Among the study’s most interesting findings are how each
country’s HIV burden correlates with the reduction in DALYs lost to HIV since
AIDS deaths were at their peak. This peak may have happened anywhere between
1996, when antiretroviral therapy (ART) started becoming available in developed
countries, to last year.
Countries that have made large inroads into their AIDS burden
fall into two types: they are either high-income countries that controlled
their HIV burden early, or low-income countries with good ART programmes instituted more
recently. There are eight countries
where DALYs lost due to HIV have fallen by more than 80% from their peak, and they
are a mixed bag: Spain, France, Netherlands, New Zealand and Japan on the one
hand, and on the other hand Rwanda, Haiti and, top of the league with an 86.2%
reduction in DALYs lost to HIV, Cambodia.
The United Kingdom only does relatively well in this respect,
with a 63.5% fall in DALYs lost to HIV, not as large, for example, as the 75%
seen in the USA, Germany and Botswana. Other contrasting pairs include Ethiopia,
with a 68% fall in DALYs, compared with the countries on either side, Sudan and
Somalia, which have seen no fall.
The countries with the biggest number of HIV-related DALYs
lost also form a contrasting pair. In South Africa, with 11 billion DALYs lost
to HIV in 2010 (500 times as many as the UK), DALYs lost have fallen by 33%, which
is creditable given the daunting epidemic the country faces. In India they have
only fallen by 8.6%.
Next door to Cambodia is an example of a country where DALYs
lost to HIV have yet to fall – Vietnam, where HIV is the sixth most significant
cause of death and disability. Vietnam may be an example of a country where HIV
arrived quite late and is only now going through its phase of expansion: other
examples include the Philippines, Afghanistan, China and Pakistan. Most of
these countries are currently seeing rapid HIV prevalence increases in gay
men/MSM (men who have sex with men) or in people who inject drugs.
There are, however, a handful of countries where there has been
a significant HIV presence for some time but which have not succeeded in
bringing down AIDS deaths and HIV disability. As noted above, these include the
DRC, with a 2.7% fall in DALYs, Ukraine, with a 2% fall, Russia, with an 0.5%
fall and Indonesia, with no fall at all.
No doubt countries’ failure to address their HIV epidemics
have many reasons but two factors stand out: HIV treatment unsurprisingly lags
behind in countries recently torn apart by war (Sierra Leone and Liberia are
other examples), and also in countries where treatment does not get to high-prevalence
but highly stigmatised populations.
Gross economic inequality and corruption
may be a factor, too: HIV death and disability has fallen disproportionately little
in the oil-rich but extremely unequal states of Angola and Equatorial Guinea,
and the latter is the only country in the world where HIV is the number one
cause of death and disability but which has seen no fall in DALYs lost to HIV.

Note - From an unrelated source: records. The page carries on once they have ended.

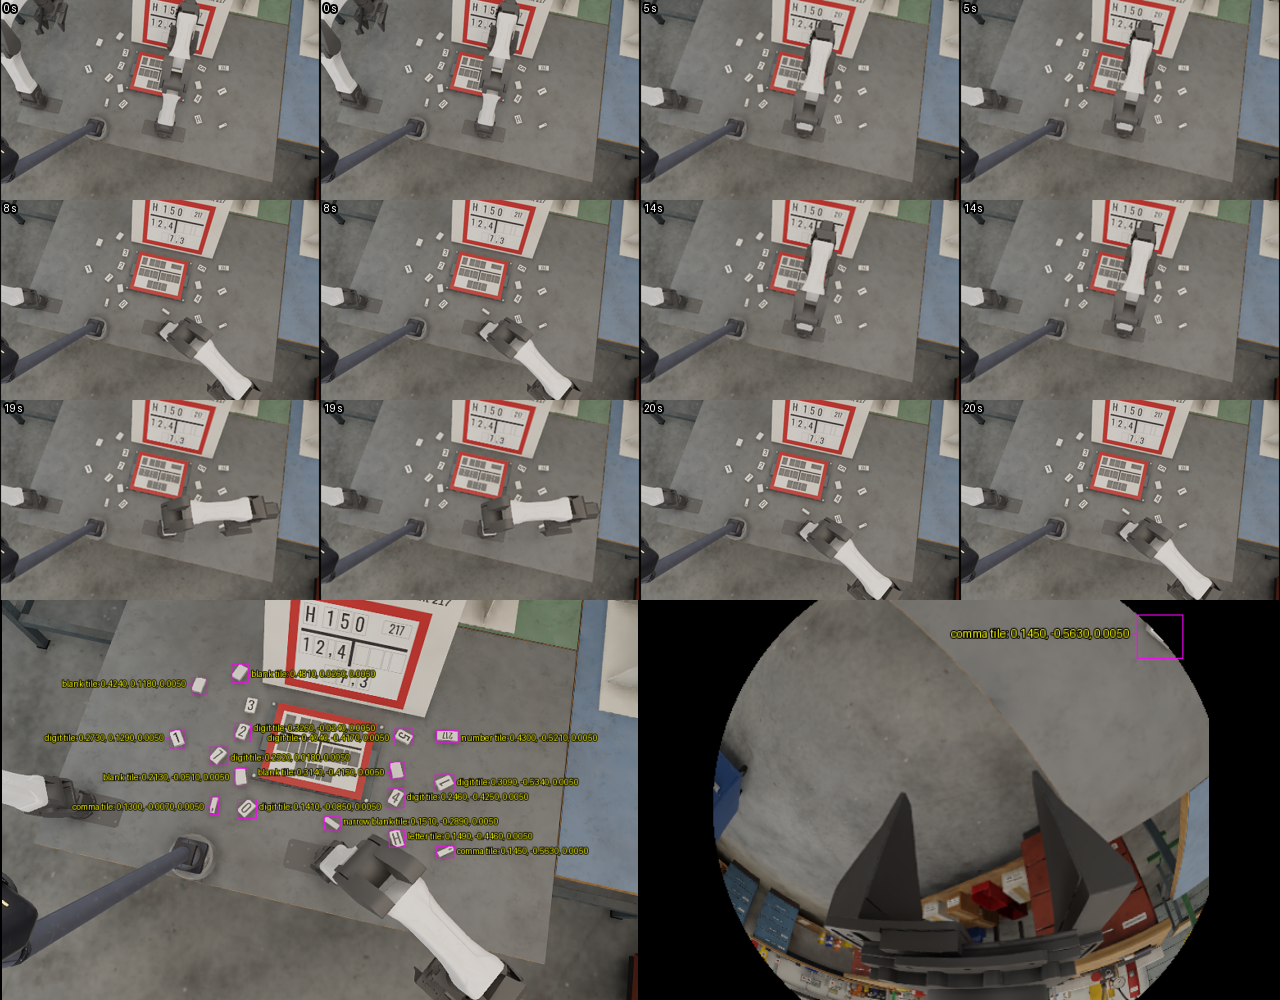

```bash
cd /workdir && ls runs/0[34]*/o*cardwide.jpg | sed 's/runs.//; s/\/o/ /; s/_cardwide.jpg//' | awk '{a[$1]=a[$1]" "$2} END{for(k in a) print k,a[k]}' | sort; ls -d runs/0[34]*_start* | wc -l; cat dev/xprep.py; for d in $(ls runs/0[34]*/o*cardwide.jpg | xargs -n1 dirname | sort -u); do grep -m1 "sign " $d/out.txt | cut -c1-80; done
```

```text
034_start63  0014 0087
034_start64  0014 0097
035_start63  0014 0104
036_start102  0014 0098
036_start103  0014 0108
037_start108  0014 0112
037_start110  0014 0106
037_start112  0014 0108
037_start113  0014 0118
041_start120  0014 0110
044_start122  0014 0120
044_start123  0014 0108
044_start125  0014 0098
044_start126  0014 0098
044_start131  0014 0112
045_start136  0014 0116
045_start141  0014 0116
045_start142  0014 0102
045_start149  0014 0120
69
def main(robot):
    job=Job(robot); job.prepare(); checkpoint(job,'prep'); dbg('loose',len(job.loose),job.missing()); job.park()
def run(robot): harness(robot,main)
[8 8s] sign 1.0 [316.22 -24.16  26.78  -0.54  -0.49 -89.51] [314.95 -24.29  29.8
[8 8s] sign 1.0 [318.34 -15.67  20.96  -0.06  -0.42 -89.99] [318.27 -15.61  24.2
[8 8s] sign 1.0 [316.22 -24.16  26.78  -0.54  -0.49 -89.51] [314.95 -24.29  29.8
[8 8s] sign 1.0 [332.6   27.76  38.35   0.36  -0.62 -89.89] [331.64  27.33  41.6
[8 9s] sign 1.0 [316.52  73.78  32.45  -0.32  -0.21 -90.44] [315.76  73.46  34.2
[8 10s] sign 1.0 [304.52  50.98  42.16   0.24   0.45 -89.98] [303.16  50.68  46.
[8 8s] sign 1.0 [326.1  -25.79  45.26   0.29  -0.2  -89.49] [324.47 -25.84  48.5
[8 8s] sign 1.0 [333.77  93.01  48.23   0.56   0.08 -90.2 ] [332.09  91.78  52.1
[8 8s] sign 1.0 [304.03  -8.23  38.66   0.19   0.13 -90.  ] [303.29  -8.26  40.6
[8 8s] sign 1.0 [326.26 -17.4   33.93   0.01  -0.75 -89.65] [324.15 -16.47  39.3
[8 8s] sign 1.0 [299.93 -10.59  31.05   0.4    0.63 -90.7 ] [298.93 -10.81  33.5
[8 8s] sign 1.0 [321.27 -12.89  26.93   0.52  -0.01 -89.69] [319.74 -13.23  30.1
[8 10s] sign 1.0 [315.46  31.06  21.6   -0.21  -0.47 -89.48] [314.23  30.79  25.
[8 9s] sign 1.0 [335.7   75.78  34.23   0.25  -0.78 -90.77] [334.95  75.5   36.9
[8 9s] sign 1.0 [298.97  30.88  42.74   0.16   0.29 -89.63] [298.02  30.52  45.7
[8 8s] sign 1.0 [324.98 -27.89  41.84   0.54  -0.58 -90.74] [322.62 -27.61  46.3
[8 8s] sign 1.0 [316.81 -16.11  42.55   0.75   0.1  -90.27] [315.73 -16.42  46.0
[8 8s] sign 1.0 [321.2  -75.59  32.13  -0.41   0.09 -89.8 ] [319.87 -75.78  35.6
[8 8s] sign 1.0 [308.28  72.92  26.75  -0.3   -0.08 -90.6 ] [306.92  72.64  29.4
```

In Europe, economic decline may be a factor, with Portugal and Greece only
seeing relatively poor 29 and 33% declines in DALYs lost, compared to at least
twice that in their EU neighbours.
There is much good news in the report, however. One example is
Papua New Guinea, which a few years ago
was seeing such alarming rises in HIV prevalence it was being talked about as
the possible site of the first hyperepidemic of HIV outside Africa. In the last
few years, however, it has seen a 51% fall in HIV-related death and disability.
The world clearly has a long way to go before HIV is
extirpated. This report, however, offers clues, in the often unexpected contrasts
in success in fighting HIV between closely neighbouring countries, as to what
may hinder, and help, the fight against the virus.